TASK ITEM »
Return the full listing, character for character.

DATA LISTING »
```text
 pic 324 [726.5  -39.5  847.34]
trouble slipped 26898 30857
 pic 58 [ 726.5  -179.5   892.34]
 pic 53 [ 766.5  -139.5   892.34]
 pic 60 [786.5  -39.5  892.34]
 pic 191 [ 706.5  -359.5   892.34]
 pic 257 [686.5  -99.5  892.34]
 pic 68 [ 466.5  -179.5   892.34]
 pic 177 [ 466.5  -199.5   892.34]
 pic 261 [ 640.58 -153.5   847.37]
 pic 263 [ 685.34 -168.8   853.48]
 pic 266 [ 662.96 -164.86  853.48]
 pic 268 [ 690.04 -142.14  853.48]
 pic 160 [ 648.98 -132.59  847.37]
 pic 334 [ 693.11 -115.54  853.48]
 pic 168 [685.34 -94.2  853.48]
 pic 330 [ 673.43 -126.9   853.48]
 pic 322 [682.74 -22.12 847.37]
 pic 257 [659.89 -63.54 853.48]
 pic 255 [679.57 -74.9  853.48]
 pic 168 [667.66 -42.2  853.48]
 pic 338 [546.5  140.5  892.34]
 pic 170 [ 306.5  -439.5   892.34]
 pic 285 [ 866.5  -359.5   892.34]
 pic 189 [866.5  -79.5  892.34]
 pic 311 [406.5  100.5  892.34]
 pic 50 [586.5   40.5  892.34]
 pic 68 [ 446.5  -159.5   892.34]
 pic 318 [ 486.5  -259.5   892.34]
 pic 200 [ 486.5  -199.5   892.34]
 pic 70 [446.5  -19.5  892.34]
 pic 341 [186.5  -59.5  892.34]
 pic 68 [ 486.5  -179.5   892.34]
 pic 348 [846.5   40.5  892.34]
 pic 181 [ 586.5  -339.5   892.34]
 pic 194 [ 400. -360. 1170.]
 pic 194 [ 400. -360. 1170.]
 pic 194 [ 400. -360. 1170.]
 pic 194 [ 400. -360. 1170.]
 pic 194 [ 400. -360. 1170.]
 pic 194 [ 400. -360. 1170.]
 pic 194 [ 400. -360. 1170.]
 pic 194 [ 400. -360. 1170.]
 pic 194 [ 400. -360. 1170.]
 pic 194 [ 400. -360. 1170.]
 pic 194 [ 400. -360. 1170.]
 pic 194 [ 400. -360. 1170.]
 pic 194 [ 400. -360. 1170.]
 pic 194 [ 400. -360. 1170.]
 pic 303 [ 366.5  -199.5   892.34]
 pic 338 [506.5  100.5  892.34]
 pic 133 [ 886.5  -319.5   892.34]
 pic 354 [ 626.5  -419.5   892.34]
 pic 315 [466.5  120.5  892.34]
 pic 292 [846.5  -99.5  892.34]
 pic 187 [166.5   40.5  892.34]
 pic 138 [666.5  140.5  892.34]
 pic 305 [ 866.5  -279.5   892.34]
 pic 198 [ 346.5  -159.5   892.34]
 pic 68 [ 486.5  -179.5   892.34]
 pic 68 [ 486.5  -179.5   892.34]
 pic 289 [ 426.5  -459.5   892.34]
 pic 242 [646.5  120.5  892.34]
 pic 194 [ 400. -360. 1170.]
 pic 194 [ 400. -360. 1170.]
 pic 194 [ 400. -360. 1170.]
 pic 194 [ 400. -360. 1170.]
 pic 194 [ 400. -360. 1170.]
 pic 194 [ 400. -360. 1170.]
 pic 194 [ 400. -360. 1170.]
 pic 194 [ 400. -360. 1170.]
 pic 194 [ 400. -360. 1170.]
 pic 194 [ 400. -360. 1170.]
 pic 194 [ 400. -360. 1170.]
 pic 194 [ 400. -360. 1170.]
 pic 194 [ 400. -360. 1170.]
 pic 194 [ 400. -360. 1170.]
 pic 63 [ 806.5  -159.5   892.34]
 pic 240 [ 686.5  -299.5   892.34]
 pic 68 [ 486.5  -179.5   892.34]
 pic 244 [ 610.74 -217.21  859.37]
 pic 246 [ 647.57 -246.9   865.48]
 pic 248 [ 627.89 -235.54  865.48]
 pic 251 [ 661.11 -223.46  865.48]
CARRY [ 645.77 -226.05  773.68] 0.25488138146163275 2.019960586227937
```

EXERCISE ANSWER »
```text
 pic 324 [726.5  -39.5  847.34]
trouble slipped 26898 30857
 pic 58 [ 726.5  -179.5   892.34]
 pic 53 [ 766.5  -139.5   892.34]
 pic 60 [786.5  -39.5  892.34]
 pic 191 [ 706.5  -359.5   892.34]
 pic 257 [686.5  -99.5  892.34]
 pic 68 [ 466.5  -179.5   892.34]
 pic 177 [ 466.5  -199.5   892.34]
 pic 261 [ 640.58 -153.5   847.37]
 pic 263 [ 685.34 -168.8   853.48]
 pic 266 [ 662.96 -164.86  853.48]
 pic 268 [ 690.04 -142.14  853.48]
 pic 160 [ 648.98 -132.59  847.37]
 pic 334 [ 693.11 -115.54  853.48]
 pic 168 [685.34 -94.2  853.48]
 pic 330 [ 673.43 -126.9   853.48]
 pic 322 [682.74 -22.12 847.37]
 pic 257 [659.89 -63.54 853.48]
 pic 255 [679.57 -74.9  853.48]
 pic 168 [667.66 -42.2  853.48]
 pic 338 [546.5  140.5  892.34]
 pic 170 [ 306.5  -439.5   892.34]
 pic 285 [ 866.5  -359.5   892.34]
 pic 189 [866.5  -79.5  892.34]
 pic 311 [406.5  100.5  892.34]
 pic 50 [586.5   40.5  892.34]
 pic 68 [ 446.5  -159.5   892.34]
 pic 318 [ 486.5  -259.5   892.34]
 pic 200 [ 486.5  -199.5   892.34]
 pic 70 [446.5  -19.5  892.34]
 pic 341 [186.5  -59.5  892.34]
 pic 68 [ 486.5  -179.5   892.34]
 pic 348 [846.5   40.5  892.34]
 pic 181 [ 586.5  -339.5   892.34]
 pic 194 [ 400. -360. 1170.]
 pic 194 [ 400. -360. 1170.]
 pic 194 [ 400. -360. 1170.]
 pic 194 [ 400. -360. 1170.]
 pic 194 [ 400. -360. 1170.]
 pic 194 [ 400. -360. 1170.]
 pic 194 [ 400. -360. 1170.]
 pic 194 [ 400. -360. 1170.]
 pic 194 [ 400. -360. 1170.]
 pic 194 [ 400. -360. 1170.]
 pic 194 [ 400. -360. 1170.]
 pic 194 [ 400. -360. 1170.]
 pic 194 [ 400. -360. 1170.]
 pic 194 [ 400. -360. 1170.]
 pic 303 [ 366.5  -199.5   892.34]
 pic 338 [506.5  100.5  892.34]
 pic 133 [ 886.5  -319.5   892.34]
 pic 354 [ 626.5  -419.5   892.34]
 pic 315 [466.5  120.5  892.34]
 pic 292 [846.5  -99.5  892.34]
 pic 187 [166.5   40.5  892.34]
 pic 138 [666.5  140.5  892.34]
 pic 305 [ 866.5  -279.5   892.34]
 pic 198 [ 346.5  -159.5   892.34]
 pic 68 [ 486.5  -179.5   892.34]
 pic 68 [ 486.5  -179.5   892.34]
 pic 289 [ 426.5  -459.5   892.34]
 pic 242 [646.5  120.5  892.34]
 pic 194 [ 400. -360. 1170.]
 pic 194 [ 400. -360. 1170.]
 pic 194 [ 400. -360. 1170.]
 pic 194 [ 400. -360. 1170.]
 pic 194 [ 400. -360. 1170.]
 pic 194 [ 400. -360. 1170.]
 pic 194 [ 400. -360. 1170.]
 pic 194 [ 400. -360. 1170.]
 pic 194 [ 400. -360. 1170.]
 pic 194 [ 400. -360. 1170.]
 pic 194 [ 400. -360. 1170.]
 pic 194 [ 400. -360. 1170.]
 pic 194 [ 400. -360. 1170.]
 pic 194 [ 400. -360. 1170.]
 pic 63 [ 806.5  -159.5   892.34]
 pic 240 [ 686.5  -299.5   892.34]
 pic 68 [ 486.5  -179.5   892.34]
 pic 244 [ 610.74 -217.21  859.37]
 pic 246 [ 647.57 -246.9   865.48]
 pic 248 [ 627.89 -235.54  865.48]
 pic 251 [ 661.11 -223.46  865.48]
CARRY [ 645.77 -226.05  773.68] 0.25488138146163275 2.019960586227937
```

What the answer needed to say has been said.